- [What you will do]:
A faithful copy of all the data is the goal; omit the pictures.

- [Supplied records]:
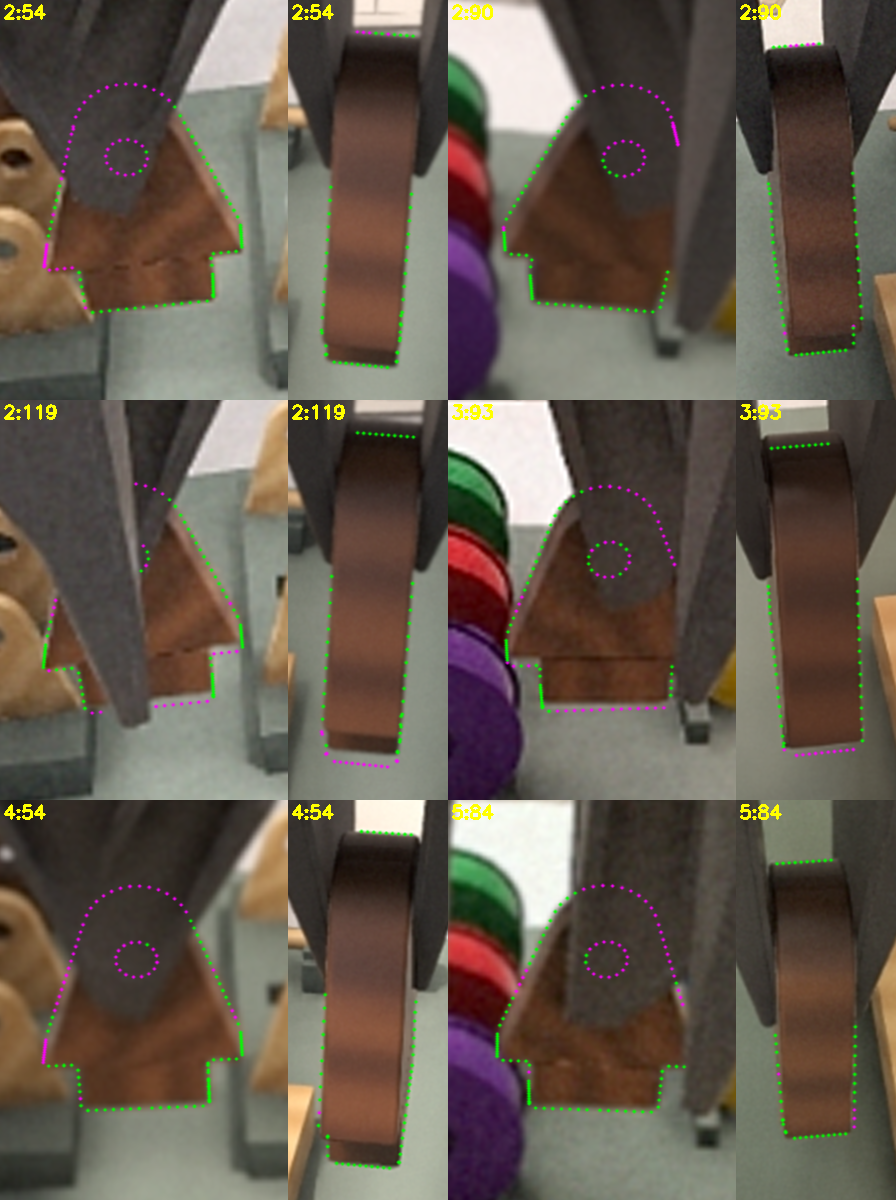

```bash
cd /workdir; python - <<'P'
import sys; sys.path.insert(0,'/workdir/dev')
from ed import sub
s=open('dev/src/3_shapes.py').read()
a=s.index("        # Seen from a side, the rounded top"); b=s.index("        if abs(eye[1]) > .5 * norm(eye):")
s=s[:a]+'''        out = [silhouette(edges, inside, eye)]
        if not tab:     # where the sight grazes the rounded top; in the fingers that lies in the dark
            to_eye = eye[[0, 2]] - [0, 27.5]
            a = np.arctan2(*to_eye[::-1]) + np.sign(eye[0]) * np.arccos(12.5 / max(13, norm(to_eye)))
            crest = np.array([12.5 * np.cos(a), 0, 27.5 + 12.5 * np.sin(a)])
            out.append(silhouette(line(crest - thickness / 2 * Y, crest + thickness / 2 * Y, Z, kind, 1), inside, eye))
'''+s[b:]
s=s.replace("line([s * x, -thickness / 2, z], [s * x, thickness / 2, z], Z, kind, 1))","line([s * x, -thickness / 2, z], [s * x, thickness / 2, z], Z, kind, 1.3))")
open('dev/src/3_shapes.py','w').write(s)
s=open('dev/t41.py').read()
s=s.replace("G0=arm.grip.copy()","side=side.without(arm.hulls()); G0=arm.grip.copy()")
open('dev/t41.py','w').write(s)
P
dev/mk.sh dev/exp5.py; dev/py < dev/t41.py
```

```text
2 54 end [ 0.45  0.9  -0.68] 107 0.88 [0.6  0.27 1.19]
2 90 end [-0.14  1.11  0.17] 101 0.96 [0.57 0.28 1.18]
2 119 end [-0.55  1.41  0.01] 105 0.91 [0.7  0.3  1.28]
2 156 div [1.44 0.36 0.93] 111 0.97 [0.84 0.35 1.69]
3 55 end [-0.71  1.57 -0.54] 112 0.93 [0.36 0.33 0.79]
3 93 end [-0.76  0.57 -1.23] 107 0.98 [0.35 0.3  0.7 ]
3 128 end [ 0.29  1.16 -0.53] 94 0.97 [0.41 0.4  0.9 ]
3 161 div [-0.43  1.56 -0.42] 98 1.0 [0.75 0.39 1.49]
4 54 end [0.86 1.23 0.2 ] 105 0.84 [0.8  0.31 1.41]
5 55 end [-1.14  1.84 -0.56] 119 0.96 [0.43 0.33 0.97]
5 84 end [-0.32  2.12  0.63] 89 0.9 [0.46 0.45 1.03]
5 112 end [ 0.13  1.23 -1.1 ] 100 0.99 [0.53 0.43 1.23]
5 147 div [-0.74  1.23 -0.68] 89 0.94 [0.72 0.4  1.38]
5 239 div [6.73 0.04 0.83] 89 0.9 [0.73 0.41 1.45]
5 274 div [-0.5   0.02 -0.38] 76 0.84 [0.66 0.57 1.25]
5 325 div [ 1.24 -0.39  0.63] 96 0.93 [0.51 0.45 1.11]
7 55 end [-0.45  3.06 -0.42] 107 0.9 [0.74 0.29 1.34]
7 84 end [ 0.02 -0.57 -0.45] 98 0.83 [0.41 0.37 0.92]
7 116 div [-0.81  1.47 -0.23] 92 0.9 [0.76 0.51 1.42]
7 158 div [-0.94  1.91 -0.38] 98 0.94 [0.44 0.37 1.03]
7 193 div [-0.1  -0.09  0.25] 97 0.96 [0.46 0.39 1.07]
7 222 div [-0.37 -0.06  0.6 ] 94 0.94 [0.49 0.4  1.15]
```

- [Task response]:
```bash
cd /workdir; python - <<'P'
import sys; sys.path.insert(0,'/workdir/dev')
from ed import sub
s=open('dev/src/3_shapes.py').read()
a=s.index("        # Seen from a side, the rounded top"); b=s.index("        if abs(eye[1]) > .5 * norm(eye):")
s=s[:a]+'''        out = [silhouette(edges, inside, eye)]
        if not tab:     # where the sight grazes the rounded top; in the fingers that lies in the dark
            to_eye = eye[[0, 2]] - [0, 27.5]
            a = np.arctan2(*to_eye[::-1]) + np.sign(eye[0]) * np.arccos(12.5 / max(13, norm(to_eye)))
            crest = np.array([12.5 * np.cos(a), 0, 27.5 + 12.5 * np.sin(a)])
            out.append(silhouette(line(crest - thickness / 2 * Y, crest + thickness / 2 * Y, Z, kind, 1), inside, eye))
'''+s[b:]
s=s.replace("line([s * x, -thickness / 2, z], [s * x, thickness / 2, z], Z, kind, 1))","line([s * x, -thickness / 2, z], [s * x, thickness / 2, z], Z, kind, 1.3))")
open('dev/src/3_shapes.py','w').write(s)
s=open('dev/t41.py').read()
s=s.replace("G0=arm.grip.copy()","side=side.without(arm.hulls()); G0=arm.grip.copy()")
open('dev/t41.py','w').write(s)
P
dev/mk.sh dev/exp5.py; dev/py < dev/t41.py
```

```text
2 54 end [ 0.45  0.9  -0.68] 107 0.88 [0.6  0.27 1.19]
2 90 end [-0.14  1.11  0.17] 101 0.96 [0.57 0.28 1.18]
2 119 end [-0.55  1.41  0.01] 105 0.91 [0.7  0.3  1.28]
2 156 div [1.44 0.36 0.93] 111 0.97 [0.84 0.35 1.69]
3 55 end [-0.71  1.57 -0.54] 112 0.93 [0.36 0.33 0.79]
3 93 end [-0.76  0.57 -1.23] 107 0.98 [0.35 0.3  0.7 ]
3 128 end [ 0.29  1.16 -0.53] 94 0.97 [0.41 0.4  0.9 ]
3 161 div [-0.43  1.56 -0.42] 98 1.0 [0.75 0.39 1.49]
4 54 end [0.86 1.23 0.2 ] 105 0.84 [0.8  0.31 1.41]
5 55 end [-1.14  1.84 -0.56] 119 0.96 [0.43 0.33 0.97]
5 84 end [-0.32  2.12  0.63] 89 0.9 [0.46 0.45 1.03]
5 112 end [ 0.13  1.23 -1.1 ] 100 0.99 [0.53 0.43 1.23]
5 147 div [-0.74  1.23 -0.68] 89 0.94 [0.72 0.4  1.38]
5 239 div [6.73 0.04 0.83] 89 0.9 [0.73 0.41 1.45]
5 274 div [-0.5   0.02 -0.38] 76 0.84 [0.66 0.57 1.25]
5 325 div [ 1.24 -0.39  0.63] 96 0.93 [0.51 0.45 1.11]
7 55 end [-0.45  3.06 -0.42] 107 0.9 [0.74 0.29 1.34]
7 84 end [ 0.02 -0.57 -0.45] 98 0.83 [0.41 0.37 0.92]
7 116 div [-0.81  1.47 -0.23] 92 0.9 [0.76 0.51 1.42]
7 158 div [-0.94  1.91 -0.38] 98 0.94 [0.44 0.37 1.03]
7 193 div [-0.1  -0.09  0.25] 97 0.96 [0.46 0.39 1.07]
7 222 div [-0.37 -0.06  0.6 ] 94 0.94 [0.49 0.4  1.15]
```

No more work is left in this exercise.